A person waves a Canadian flag in front of banners in support of truckers during the Freedom Convoy rally in Ottawa in February. CNS photo/Lars Hagberg, Reuters

Charities fear Emergencies Act overreach

  • March 30, 2022

Canadian Constitution Foundation (CCF) executive director Joanna Baron and litigation director Christine Van Geyn have said that charities are experiencing a financial chill after the federal government instituted the Emergencies Act to deal with the Freedom Convoy snarling the streets of Ottawa.

The act’s implementation saw bank accounts of some convoy supporters frozen and that has led some to fear challenging governments on policies, the two said.

“(There is) a widespread fear that donating to causes that advocate for fundamental freedoms and civil liberties, and challenge government overreach, will result in the freezing of bank accounts and seizing of assets,” they wrote.

John Carpay, president of the Justice Centre for Constitutional Freedoms (JCCF), concurred that the federal government’s actions against Freedom Convoy supporters are disquieting.

“There were people who were imprisoned or had their bank accounts frozen. It does send a message to all Canadians that it might not be as safe for them to exercise their charter rights and freedoms. It is very sad,” said Carpay.

The JCCF and the CCF are just two of the organizations mounting legal challenges against the federal government for employing these never-used emergency powers to stifle voices opposed to the government.

While individual Canadians may be experiencing the anxieties and fear alluded to by Baron, Van Geyn and Carpay, Canadian charities — and specifically pro-life groups — may have more to fear.

Nicole Scheidl, executive director for Canadian Physicians for Life (CPL), said the current federal government has a specific approach in handling entities with divergent ideas.

“They consider groups they disagree with as unacceptable, misinformation or fake news,” said Scheidl. “And they do not feel compelled to bring the issue out into the public square. … They don’t even want to dialogue and engage in a real way. Theirs is just this kind of authoritarian, ‘I don’t like what you’re saying, so I’m going to squash you.’ ”

There is evidence to suggest Scheidl is correct. In early March, the Canadian Centre for Christian Charities (CCCC), the largest Christian charitable association in the country, penned a letter expressing concerns about a proposed legislative amendment to the Income Tax Act. Trudeau’s Dec. 16 mandate letters for Minister of Finance Chrystia Freeland and Minister for Women and Gender Equality and Youth Marci Ien directed them to “make anti-abortion organizations that provide dishonest counselling to pregnant women about their rights and options ineligible for charitable status.”

The seven signatories of the CCCC’s March 7 correspondence included Canadian Conference of Catholic Bishops president Bishop Raymond Poisson. The letter stated the CCCC found Trudeau’s letters “troubling because of their vague assertions and unproven assumptions of dishonesty toward a specific subset of charities.”

Poisson and his colleagues “believe it is vital for the government to clearly define the terms, scope and potential applications of this initiative, and to consider the long-term impact on the entire charitable sector before taking any type of punitive action against a targeted group of registered charities through legislative change.”
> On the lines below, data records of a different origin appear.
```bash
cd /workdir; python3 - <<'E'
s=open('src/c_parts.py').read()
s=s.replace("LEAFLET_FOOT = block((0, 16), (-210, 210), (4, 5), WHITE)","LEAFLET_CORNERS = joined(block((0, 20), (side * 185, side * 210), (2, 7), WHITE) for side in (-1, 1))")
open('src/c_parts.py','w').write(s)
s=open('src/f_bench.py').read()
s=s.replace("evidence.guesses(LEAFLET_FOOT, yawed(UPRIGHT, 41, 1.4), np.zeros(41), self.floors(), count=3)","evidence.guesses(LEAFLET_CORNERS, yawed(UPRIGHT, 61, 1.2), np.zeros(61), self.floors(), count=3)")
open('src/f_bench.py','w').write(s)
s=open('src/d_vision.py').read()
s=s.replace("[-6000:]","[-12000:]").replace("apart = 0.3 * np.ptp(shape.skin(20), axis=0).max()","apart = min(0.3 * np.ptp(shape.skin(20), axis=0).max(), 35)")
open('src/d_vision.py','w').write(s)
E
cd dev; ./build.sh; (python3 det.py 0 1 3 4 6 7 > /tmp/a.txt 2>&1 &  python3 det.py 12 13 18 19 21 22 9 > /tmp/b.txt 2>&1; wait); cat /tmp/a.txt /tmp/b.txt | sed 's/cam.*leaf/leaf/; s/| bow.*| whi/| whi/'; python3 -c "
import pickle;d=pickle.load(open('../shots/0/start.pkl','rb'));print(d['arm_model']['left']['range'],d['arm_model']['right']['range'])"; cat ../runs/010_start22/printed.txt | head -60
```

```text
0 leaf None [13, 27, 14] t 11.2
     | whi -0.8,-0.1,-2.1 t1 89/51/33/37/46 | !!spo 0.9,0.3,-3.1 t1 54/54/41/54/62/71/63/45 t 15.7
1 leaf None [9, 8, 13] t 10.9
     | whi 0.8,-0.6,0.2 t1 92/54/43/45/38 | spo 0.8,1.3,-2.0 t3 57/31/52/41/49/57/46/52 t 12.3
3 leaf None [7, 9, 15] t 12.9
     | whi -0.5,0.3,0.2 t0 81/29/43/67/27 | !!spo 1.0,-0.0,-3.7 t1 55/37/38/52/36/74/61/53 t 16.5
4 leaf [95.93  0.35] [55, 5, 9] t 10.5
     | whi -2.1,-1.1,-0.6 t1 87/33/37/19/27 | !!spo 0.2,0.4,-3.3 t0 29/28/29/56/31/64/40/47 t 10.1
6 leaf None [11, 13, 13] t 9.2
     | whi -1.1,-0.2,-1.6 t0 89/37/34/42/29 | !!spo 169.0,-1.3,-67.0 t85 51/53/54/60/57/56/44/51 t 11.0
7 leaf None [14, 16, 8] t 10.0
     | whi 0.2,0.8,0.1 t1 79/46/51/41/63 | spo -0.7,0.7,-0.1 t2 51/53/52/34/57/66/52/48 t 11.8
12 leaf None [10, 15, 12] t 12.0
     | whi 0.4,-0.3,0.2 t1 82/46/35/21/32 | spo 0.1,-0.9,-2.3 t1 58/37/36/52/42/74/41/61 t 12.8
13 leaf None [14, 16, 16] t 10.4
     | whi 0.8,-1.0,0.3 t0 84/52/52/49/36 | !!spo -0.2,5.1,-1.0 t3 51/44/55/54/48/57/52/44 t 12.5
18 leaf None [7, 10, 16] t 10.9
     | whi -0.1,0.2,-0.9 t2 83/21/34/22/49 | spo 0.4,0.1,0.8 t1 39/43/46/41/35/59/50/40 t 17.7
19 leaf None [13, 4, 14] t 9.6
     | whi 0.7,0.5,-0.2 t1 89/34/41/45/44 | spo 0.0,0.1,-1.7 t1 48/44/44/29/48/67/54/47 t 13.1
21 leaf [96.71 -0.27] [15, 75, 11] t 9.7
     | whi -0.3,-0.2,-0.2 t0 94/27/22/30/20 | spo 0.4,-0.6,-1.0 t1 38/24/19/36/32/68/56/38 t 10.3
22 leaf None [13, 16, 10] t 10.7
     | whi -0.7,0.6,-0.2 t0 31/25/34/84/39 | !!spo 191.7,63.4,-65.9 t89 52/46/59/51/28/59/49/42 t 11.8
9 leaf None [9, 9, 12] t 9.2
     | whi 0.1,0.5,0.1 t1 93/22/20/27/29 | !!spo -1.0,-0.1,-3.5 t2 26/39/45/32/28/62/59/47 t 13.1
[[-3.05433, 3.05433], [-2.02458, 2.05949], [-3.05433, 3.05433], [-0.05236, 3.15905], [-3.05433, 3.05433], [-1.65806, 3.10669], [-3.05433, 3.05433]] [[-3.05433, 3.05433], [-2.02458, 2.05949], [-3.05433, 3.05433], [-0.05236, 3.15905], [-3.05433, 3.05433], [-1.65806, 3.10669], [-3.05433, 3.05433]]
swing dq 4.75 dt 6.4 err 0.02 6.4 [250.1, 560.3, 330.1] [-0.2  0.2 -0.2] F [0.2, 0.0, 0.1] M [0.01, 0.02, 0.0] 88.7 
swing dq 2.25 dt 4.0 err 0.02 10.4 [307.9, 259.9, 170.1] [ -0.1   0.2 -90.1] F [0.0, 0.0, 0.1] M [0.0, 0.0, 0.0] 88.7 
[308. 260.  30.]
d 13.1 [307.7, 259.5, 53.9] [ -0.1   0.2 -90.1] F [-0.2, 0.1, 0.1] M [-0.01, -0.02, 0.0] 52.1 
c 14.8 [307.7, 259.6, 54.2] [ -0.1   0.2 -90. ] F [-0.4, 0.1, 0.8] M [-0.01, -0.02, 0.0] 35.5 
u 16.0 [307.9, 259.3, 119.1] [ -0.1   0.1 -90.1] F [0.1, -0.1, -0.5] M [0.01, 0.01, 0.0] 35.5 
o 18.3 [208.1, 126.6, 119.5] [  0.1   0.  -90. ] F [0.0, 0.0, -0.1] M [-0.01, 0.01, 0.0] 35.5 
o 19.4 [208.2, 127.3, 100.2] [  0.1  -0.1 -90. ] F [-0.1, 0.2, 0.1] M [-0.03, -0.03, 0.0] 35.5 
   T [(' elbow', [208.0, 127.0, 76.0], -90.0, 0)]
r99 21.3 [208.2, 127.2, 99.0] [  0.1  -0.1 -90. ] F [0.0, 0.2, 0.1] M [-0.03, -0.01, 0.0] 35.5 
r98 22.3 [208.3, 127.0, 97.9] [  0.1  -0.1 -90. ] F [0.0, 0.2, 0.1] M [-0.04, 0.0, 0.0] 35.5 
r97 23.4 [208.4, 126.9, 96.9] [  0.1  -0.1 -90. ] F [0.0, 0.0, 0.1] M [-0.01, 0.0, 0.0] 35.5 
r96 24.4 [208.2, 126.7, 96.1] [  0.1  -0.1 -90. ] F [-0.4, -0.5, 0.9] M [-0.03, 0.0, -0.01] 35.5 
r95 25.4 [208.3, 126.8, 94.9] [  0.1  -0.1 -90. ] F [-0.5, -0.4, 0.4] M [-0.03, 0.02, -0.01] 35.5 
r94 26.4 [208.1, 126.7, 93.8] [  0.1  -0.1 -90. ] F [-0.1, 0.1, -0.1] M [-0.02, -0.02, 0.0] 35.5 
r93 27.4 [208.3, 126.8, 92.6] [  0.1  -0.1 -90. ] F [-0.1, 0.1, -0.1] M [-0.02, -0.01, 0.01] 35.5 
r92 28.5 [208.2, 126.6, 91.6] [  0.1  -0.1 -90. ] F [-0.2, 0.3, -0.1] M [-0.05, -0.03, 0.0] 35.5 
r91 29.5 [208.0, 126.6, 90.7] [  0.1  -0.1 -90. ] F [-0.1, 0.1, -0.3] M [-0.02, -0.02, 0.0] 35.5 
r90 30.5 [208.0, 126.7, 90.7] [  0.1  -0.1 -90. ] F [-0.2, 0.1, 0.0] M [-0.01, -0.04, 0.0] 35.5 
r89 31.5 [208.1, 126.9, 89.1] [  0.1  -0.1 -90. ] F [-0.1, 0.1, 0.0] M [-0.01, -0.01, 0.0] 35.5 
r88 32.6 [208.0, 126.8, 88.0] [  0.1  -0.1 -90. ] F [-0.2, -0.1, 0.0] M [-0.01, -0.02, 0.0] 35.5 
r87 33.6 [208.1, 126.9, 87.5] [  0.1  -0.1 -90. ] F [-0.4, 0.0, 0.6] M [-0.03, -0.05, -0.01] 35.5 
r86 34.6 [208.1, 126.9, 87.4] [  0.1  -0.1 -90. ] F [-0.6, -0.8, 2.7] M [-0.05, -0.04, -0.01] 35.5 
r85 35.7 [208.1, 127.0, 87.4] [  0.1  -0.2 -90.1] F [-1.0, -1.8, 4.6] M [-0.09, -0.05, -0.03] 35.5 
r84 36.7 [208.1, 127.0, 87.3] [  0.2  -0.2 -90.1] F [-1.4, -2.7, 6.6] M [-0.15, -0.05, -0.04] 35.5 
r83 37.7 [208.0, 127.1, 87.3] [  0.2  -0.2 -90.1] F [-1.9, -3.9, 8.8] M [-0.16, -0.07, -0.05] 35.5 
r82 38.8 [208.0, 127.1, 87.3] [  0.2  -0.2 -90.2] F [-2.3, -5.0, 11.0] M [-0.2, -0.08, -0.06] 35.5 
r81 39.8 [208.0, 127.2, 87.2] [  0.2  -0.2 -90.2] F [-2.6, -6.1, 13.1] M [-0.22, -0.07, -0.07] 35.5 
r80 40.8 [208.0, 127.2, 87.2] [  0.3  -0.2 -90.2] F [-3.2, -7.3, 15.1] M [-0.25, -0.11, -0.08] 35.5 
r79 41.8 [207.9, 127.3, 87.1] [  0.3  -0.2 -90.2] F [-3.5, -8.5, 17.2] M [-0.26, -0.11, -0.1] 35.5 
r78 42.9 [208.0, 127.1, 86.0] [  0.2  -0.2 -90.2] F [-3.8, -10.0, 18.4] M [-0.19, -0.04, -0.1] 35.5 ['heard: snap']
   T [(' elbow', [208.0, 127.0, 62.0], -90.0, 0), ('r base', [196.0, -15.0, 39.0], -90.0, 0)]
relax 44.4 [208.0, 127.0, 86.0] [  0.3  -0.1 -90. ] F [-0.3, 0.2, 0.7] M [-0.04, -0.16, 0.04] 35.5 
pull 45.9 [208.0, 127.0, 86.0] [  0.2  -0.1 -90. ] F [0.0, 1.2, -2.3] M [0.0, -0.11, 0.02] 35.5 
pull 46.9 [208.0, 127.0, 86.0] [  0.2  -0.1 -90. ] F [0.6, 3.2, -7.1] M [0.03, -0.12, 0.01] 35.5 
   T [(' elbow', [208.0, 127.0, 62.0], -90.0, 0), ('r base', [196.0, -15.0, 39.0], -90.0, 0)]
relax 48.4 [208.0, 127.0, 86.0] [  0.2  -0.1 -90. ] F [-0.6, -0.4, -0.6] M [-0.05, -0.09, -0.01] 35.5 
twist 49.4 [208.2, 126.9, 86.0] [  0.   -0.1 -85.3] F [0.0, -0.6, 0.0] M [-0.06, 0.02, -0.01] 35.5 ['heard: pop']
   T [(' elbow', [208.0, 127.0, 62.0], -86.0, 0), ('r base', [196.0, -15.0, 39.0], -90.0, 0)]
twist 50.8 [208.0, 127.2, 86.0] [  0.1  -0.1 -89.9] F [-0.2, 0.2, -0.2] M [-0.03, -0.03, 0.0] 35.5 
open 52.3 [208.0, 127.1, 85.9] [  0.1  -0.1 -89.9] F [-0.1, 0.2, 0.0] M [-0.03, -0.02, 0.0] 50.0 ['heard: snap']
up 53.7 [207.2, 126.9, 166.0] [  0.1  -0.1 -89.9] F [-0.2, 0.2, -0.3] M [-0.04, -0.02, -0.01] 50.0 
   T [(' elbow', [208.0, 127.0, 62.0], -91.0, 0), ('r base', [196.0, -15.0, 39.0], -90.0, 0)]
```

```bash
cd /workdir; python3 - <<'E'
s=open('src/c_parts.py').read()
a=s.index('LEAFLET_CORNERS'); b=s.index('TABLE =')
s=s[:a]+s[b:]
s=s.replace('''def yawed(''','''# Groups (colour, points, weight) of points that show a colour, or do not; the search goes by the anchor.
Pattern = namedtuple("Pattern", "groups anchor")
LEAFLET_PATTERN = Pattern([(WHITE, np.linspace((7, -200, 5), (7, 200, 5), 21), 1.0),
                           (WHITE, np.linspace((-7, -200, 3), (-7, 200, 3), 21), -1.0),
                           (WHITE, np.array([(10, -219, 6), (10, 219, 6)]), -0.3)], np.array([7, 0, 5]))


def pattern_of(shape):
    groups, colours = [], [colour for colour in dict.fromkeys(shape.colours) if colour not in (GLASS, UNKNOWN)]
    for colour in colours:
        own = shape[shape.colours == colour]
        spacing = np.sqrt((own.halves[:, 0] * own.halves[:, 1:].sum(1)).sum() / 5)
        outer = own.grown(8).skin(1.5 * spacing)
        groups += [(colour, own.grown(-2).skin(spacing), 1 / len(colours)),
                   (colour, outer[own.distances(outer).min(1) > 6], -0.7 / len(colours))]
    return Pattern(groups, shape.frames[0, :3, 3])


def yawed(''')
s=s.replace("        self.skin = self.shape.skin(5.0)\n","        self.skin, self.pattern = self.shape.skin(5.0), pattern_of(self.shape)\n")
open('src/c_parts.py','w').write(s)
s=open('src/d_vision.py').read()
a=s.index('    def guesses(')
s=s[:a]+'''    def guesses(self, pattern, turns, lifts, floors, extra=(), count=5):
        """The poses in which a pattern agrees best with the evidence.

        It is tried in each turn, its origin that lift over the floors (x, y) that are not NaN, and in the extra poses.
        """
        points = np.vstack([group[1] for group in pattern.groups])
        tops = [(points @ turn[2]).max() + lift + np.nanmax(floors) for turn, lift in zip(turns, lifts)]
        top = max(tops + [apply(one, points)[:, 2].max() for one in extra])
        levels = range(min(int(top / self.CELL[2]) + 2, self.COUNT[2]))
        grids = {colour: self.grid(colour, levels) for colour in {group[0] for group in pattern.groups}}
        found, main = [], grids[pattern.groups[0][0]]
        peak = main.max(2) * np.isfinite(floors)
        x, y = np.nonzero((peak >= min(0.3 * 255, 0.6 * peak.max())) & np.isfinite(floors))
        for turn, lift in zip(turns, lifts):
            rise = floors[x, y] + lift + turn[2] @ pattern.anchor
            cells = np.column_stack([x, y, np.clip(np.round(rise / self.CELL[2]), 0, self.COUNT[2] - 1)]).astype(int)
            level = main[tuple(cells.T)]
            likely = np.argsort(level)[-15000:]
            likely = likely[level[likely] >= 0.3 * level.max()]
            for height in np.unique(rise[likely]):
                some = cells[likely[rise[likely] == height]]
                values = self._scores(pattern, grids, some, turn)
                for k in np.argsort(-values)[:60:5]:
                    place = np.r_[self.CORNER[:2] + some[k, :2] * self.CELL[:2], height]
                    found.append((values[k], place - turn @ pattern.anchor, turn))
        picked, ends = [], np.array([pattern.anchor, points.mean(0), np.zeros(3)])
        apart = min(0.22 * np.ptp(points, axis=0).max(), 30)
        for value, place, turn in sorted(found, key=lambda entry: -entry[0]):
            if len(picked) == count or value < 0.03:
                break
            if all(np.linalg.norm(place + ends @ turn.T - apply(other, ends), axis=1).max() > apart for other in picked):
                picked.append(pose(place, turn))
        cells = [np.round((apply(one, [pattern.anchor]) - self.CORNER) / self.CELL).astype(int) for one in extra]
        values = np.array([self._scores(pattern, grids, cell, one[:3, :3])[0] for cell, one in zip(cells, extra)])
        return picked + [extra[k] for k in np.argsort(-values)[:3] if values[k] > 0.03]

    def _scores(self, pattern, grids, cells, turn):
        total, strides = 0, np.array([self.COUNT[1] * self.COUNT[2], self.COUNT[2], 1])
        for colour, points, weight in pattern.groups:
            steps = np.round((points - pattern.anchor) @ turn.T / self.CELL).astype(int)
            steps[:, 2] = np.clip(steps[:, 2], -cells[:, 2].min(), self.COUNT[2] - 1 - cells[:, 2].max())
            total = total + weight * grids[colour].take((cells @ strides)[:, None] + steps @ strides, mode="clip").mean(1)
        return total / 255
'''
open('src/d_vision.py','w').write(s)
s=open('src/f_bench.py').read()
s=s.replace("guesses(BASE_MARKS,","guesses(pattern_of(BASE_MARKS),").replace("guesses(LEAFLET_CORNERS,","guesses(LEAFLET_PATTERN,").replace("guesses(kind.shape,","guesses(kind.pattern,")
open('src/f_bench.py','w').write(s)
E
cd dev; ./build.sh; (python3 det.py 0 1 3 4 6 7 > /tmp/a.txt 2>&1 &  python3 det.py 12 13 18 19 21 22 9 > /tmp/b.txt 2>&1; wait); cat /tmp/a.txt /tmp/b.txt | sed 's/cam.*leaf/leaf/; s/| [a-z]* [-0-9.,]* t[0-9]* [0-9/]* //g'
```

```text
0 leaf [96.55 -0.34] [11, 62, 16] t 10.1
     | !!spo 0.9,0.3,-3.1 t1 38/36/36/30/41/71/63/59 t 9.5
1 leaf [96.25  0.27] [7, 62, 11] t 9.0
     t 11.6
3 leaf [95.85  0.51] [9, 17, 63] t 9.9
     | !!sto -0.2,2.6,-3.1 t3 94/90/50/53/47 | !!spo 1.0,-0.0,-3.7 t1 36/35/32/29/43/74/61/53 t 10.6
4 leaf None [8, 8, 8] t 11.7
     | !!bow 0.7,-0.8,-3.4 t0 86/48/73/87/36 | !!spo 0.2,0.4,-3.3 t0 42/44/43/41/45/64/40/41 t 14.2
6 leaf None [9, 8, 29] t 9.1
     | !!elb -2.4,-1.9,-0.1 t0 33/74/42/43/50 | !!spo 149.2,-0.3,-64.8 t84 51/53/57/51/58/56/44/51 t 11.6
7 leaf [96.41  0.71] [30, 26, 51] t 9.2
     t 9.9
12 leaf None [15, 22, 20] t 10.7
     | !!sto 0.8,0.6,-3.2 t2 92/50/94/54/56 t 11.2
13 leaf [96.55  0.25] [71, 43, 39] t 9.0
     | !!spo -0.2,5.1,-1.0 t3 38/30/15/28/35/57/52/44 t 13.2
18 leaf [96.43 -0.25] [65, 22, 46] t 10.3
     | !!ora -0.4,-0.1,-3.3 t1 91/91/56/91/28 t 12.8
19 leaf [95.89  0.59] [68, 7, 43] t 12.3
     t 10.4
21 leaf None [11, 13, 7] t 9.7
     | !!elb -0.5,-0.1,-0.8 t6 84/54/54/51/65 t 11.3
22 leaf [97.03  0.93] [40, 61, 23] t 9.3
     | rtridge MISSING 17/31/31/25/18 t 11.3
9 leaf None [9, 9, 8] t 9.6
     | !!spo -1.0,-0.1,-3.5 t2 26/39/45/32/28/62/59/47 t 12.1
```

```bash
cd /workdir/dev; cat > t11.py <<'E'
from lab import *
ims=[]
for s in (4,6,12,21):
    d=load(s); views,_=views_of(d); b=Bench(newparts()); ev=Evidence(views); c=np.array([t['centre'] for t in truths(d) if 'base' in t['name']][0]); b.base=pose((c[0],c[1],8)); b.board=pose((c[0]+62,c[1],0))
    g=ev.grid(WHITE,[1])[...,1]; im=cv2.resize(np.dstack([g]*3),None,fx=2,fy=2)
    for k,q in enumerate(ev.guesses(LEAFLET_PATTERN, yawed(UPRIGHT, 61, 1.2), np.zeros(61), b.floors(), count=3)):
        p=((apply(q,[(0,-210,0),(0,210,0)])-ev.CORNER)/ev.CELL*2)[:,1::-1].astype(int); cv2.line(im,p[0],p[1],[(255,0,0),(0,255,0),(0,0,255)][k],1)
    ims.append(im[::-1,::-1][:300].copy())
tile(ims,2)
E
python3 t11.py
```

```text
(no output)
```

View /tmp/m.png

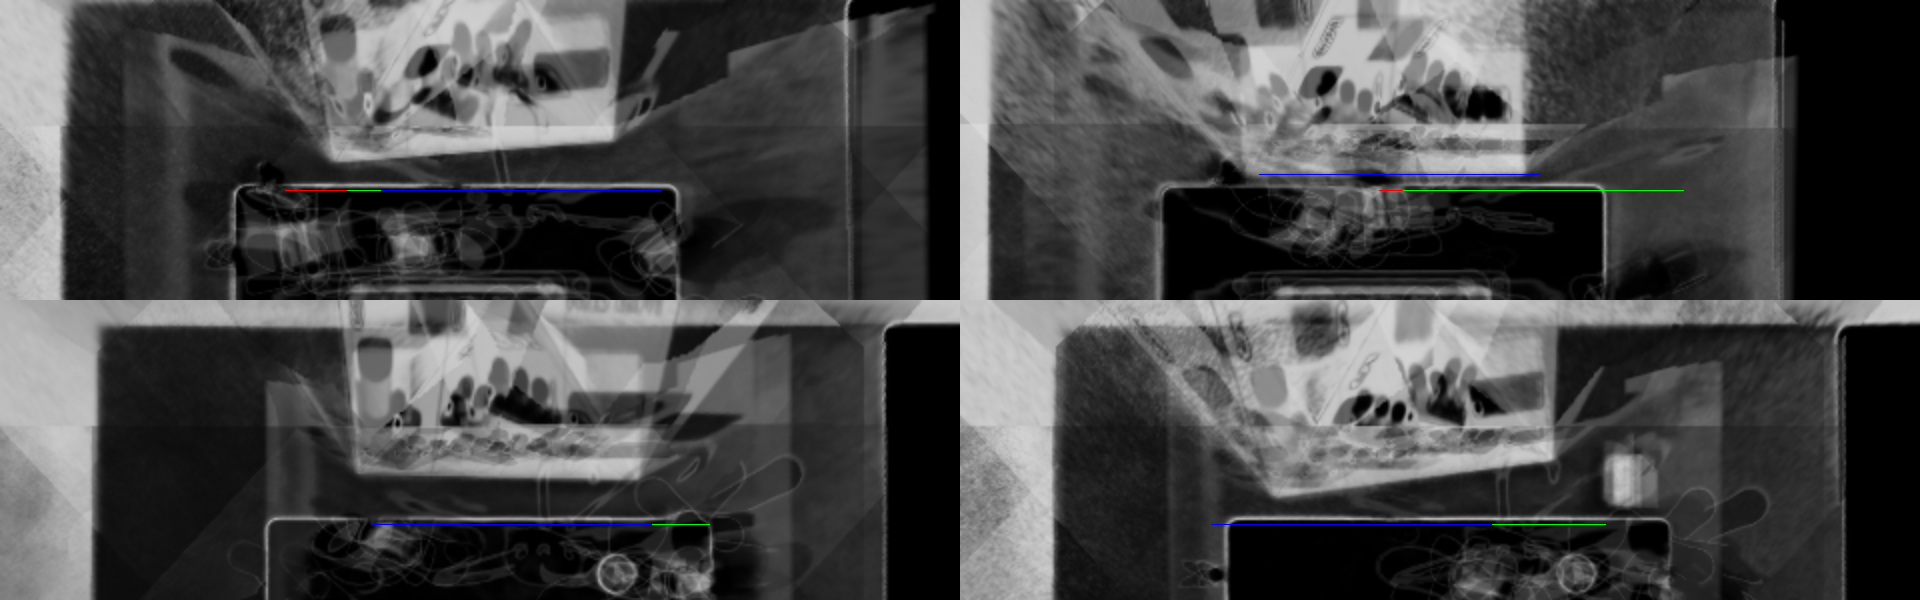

The financial seizure powers contained in the Emergencies Act and the proposed changes to the Income Tax Act are the latest salvos in a long-term financial showdown between the federal government and pro-life organizations. It was early in this government’s mandate that it targeted pro-life organizations through the Canada Summer Jobs program. To access the government funding for student summer jobs, organizations had to commit to a woman’s “right” to abortion, though no such right exists in Canadian law. It saw hundreds of charitable organizations that refused to agree to the government’s attestation barred from receiving funding.

Toronto Right to Life (TRTL) in 2018 refused to comply with and launched a court challenge against the government. In 2019, despite this controversial attestation being removed, it again was denied funding.

On Oct. 22, 2021, a federal judge ruled that it was “reasonable” for the federal government to expect CSJ funding recipients to support abortion rights. Blaise Alleyne, TRTL’s vice-president, told The Catholic Register an appeal was filed in late November.

Alleyne said the level of discrimination against pro-lifers is intensifying each year, but that has been met with a continued resolve to practise and defend Canada’s Charter of Rights and Freedoms.

“Our view is that we need to defend our own rights in order to continue being a voice for pre-born children. The discrimination we experience from our government is nothing compared to the violence of abortion,” he said. “We need to be focused and motivated to remain strong through whatever challenges we face.” 

“The more positive things you are doing to create a positive impact on someone’s life in a positive way kind of defangs the arguments the government can use against you,” said Scheidl. “You’re less open to criticism if you are doing your job really well.”